Remarquez, ce système ouvrira la porte à une épuration du soutien culturel. Des directeurs d’organisme touchent des montants implicites parfois depuis des décennies, à force de faire antichambre et de gueuler haut et fort. Le méritent-ils encore ? Ont-ils évolué avec leur temps ? De meilleurs coureurs devraient-ils prendre le relais ? Dans certains cas, nul doute. L’appui aux arts est également chose politique… Tôt ou tard, on peut imaginer un branle-bas de combat chez les privilégiés des fonds de tiroir, tremblant sous la menace du tapis qui glisse.


Le Festival des films du monde, par exemple, se voyait attribuer, entre autres subsides, un montant excédentaire. Idem pour Cinemania, certains musées thématiques, le Festival d’été de Québec, sans compter les autres. On voit déjà les lobbyings féroces s’exercer en coulisses, les directeurs d’événement aux abois. Le milieu des arts est fragile, chaque dollar compte, et des sommes même modestes peuvent faire pencher la balance entre l’être et le néant.

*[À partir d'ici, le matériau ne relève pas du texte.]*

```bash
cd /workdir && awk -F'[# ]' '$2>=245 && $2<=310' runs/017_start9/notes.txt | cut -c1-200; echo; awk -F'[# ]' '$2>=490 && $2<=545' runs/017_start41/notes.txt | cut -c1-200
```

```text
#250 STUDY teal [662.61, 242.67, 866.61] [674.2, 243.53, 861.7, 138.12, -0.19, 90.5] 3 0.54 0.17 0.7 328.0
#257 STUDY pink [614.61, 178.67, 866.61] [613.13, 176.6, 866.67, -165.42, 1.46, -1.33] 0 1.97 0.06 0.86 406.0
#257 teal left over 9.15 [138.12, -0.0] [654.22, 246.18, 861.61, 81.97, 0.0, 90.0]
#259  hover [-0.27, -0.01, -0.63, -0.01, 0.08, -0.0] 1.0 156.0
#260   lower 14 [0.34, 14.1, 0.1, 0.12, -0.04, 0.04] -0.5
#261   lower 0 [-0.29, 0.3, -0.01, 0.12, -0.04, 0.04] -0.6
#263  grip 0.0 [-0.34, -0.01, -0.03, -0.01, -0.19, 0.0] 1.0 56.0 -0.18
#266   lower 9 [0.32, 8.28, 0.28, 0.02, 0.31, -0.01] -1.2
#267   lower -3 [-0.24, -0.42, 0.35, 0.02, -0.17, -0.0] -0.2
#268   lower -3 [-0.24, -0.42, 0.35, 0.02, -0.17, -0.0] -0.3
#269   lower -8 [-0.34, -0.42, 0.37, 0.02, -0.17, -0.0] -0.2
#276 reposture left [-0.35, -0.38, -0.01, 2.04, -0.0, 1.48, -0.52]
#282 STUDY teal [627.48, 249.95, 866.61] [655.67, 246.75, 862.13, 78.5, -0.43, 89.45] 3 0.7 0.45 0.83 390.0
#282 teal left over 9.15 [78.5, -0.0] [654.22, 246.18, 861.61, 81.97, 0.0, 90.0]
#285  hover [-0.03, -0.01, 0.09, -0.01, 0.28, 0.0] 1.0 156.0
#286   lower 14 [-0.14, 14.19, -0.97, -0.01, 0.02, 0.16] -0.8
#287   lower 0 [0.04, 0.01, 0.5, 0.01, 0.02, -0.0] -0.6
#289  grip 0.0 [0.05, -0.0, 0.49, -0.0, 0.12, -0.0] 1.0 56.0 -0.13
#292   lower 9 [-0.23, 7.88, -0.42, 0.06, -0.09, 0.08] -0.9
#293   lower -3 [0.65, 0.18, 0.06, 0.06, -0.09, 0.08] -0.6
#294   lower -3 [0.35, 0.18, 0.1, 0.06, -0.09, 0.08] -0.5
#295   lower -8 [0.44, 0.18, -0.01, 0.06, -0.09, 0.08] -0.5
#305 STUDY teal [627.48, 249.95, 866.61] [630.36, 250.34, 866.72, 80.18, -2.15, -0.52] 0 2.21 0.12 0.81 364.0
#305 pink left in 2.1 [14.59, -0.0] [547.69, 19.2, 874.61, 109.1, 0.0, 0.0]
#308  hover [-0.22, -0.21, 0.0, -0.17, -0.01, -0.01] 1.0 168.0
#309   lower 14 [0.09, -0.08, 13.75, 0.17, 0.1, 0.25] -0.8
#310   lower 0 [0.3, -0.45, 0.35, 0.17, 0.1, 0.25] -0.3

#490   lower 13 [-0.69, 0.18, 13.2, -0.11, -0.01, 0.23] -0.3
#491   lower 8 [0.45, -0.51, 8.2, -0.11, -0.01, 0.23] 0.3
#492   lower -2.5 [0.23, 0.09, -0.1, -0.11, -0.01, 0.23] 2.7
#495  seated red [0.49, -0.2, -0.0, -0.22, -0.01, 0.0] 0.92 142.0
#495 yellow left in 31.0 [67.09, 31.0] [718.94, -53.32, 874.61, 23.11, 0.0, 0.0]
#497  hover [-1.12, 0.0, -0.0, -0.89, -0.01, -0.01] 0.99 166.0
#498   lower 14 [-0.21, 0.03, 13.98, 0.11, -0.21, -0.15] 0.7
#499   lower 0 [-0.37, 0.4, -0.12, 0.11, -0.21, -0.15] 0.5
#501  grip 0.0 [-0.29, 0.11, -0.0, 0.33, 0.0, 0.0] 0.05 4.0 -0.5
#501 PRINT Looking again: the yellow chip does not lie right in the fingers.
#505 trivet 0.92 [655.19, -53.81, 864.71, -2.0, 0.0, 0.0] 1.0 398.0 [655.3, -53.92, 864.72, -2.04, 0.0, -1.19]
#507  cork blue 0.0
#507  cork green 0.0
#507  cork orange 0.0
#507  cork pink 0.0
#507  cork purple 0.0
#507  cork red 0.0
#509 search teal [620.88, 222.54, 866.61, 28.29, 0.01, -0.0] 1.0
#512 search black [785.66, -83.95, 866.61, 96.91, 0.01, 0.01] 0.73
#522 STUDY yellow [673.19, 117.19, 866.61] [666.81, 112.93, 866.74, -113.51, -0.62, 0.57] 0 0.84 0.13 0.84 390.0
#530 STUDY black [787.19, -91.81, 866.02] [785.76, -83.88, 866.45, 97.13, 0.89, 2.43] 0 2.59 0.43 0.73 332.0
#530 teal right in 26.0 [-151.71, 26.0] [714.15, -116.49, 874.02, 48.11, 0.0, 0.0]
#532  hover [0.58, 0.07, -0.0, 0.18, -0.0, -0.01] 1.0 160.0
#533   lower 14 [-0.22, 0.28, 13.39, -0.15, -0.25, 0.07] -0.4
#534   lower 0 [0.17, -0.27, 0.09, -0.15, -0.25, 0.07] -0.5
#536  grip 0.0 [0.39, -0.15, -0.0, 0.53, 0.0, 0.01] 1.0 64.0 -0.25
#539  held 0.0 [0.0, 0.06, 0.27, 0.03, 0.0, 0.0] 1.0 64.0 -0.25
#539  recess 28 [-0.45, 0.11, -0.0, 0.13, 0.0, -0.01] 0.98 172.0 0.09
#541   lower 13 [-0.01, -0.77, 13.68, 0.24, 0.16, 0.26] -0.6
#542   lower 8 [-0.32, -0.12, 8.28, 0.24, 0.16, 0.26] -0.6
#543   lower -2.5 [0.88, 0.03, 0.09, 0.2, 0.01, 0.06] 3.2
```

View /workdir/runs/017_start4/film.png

On se gratte pourtant la tête, perplexes… Le ménage est à faire chez les avantagés du bas de laine, mais qui, au ministère, dans un gouvernement hors du pouvoir depuis neuf ans, sera en mesure de départager le bon grain de l’ivraie en matière de financement discrétionnaire ? En sourdine, le milieu s’interroge. Car il faudra instituer de nouveaux critères en accord avec le Conseil du trésor pour délier les cordons d’une bourse en perte de volume. Il y aura des sacrifiés méritoires au détour, de nouveaux amis de la maison récompensés. Peut-on rêver d’intégrité ? Tous le souhaitent, mais… la communauté artistique a quelques raisons de s’inquiéter.